6. The computing apparatus of claim 1, wherein the program instructions further direct the computing apparatus to display a summary, generated by the LLM, of changes captured in the modified version.
7. The computing apparatus of claim 1, wherein the program instructions further direct the computing apparatus to display the suggestion in a graphical card in a user interface and to receive user input in the graphical card comprising the user acceptance of the suggestion.
8. A method of operating a computing device comprising:
identifying user-specific preferences for content creation;
generating and submitting a first prompt to a large language model (LLM) comprising selected content associated with a user and the user-specific preferences, and a request for the LLM to suggest an intent to modify the selected content in view of the user-specific preferences;
receiving a reply from the LLM comprising the intent to modify the selected content;
upon user acceptance of the suggestion, generating and submitting a second prompt comprising a request for the LLM to modify the selected content according to the intent;
receiving a second reply from the LLM comprising a modified version of the selected content; and
displaying the modified version of the selected content.
9. The method of claim 8, further comprising displaying a personalization questionnaire comprising personalization questions relating to personalized writing assistance.
10. The method of claim 9, wherein the user-specific preferences comprise preferences determined based on responses of the user to the personalization questions.
11. The method of claim 10, wherein the personalization questions comprise questions relating to one or more of: content readability, content formatting, and AI-generated content.
12. The method of claim 8, wherein the selected content comprises text selected by the user in a document.
13. The method of claim 8, further comprising displaying a summary, generated by the LLM, of changes captured in the modified version.

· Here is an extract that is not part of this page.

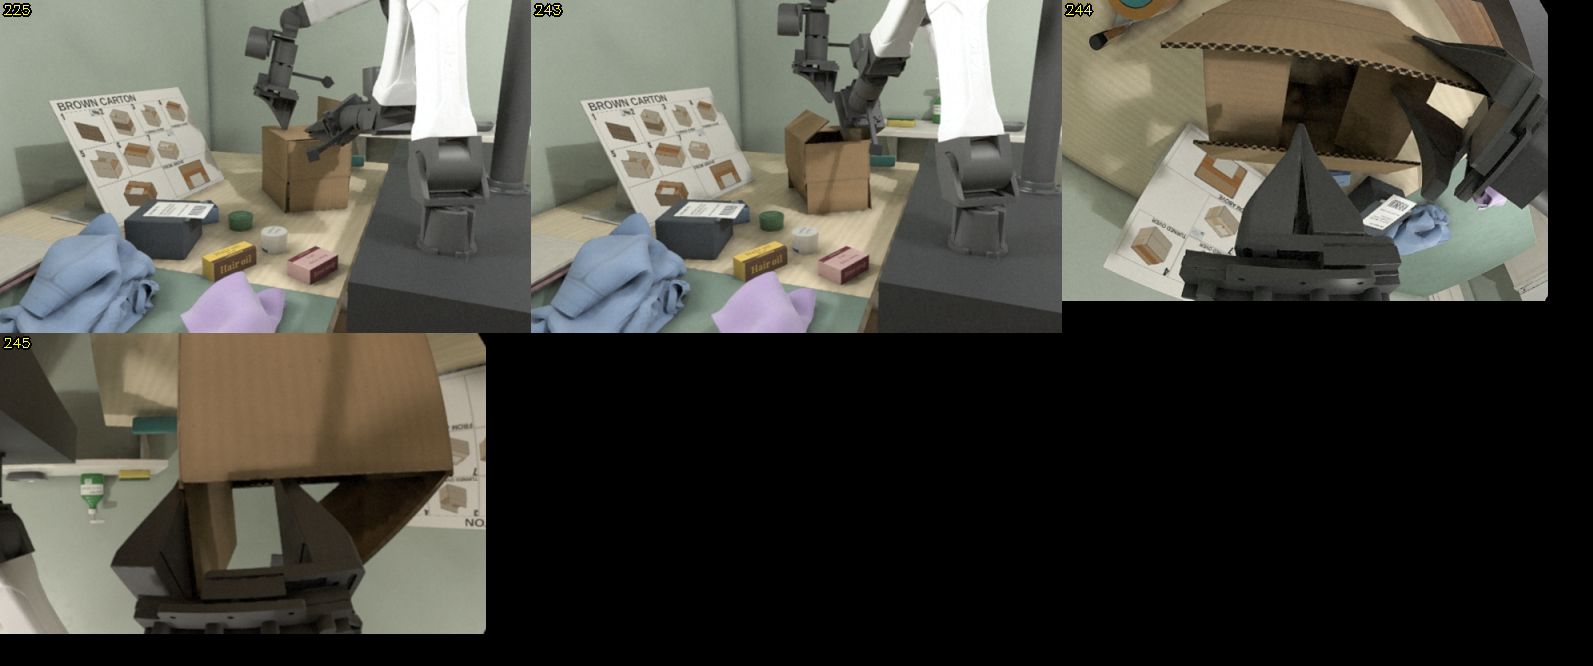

14. The method of claim 8, further comprising displaying the suggestion in a graphical card in a user interface and receiving user input in the graphical card comprising the user acceptance of the suggestion.

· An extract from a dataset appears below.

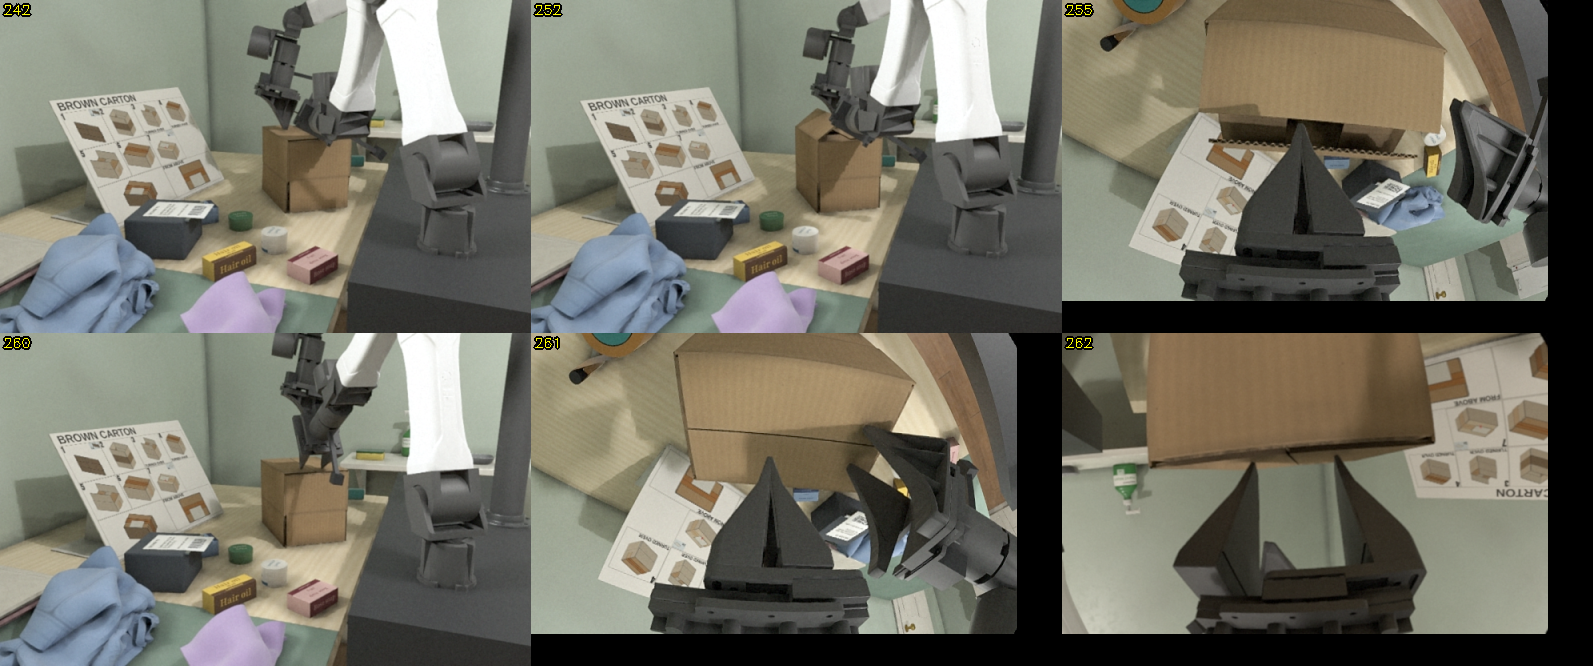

15. One or more computer readable storage media having program instructions stored thereon that, when executed by one or more processors, direct a computing apparatus to at least:
identify user-specific preferences for content creation;
generate and submit a first prompt to a large language model (LLM) comprising selected content associated with a user and the user-specific preferences, and a request for the LLM to suggest an intent to modify the selected content in view of the user-specific preferences;
receive a reply from the LLM comprising the intent to modify the selected content;
upon user acceptance of the suggestion, generate and submit a second prompt comprising a request for the LLM to modify the selected content according to the intent;
receive a second reply from the LLM comprising a modified version of the selected content; and
display the modified version of the selected content.
16. The one or more computer readable storage media of claim 15, wherein the program instructions further direct the computing apparatus to display a personalization questionnaire comprising personalization questions relating to personalized writing assistance.
17. The one or more computer readable storage media of claim 16, wherein the user-specific preferences comprise preferences determined based on responses of the user to the personalization questions.
18. The one or more computer readable storage media of claim 17, wherein the personalization questions comprise questions relating to one or more of: content readability, content formatting, and AI-generated content.
19. The one or more computer readable storage media of claim 15, wherein the selected content comprises text selected by the user in a document.
20. The one or more computer readable storage media of claim 15, wherein the program instructions further direct the computing apparatus to display a summary, generated by the LLM, of changes captured in the modified version.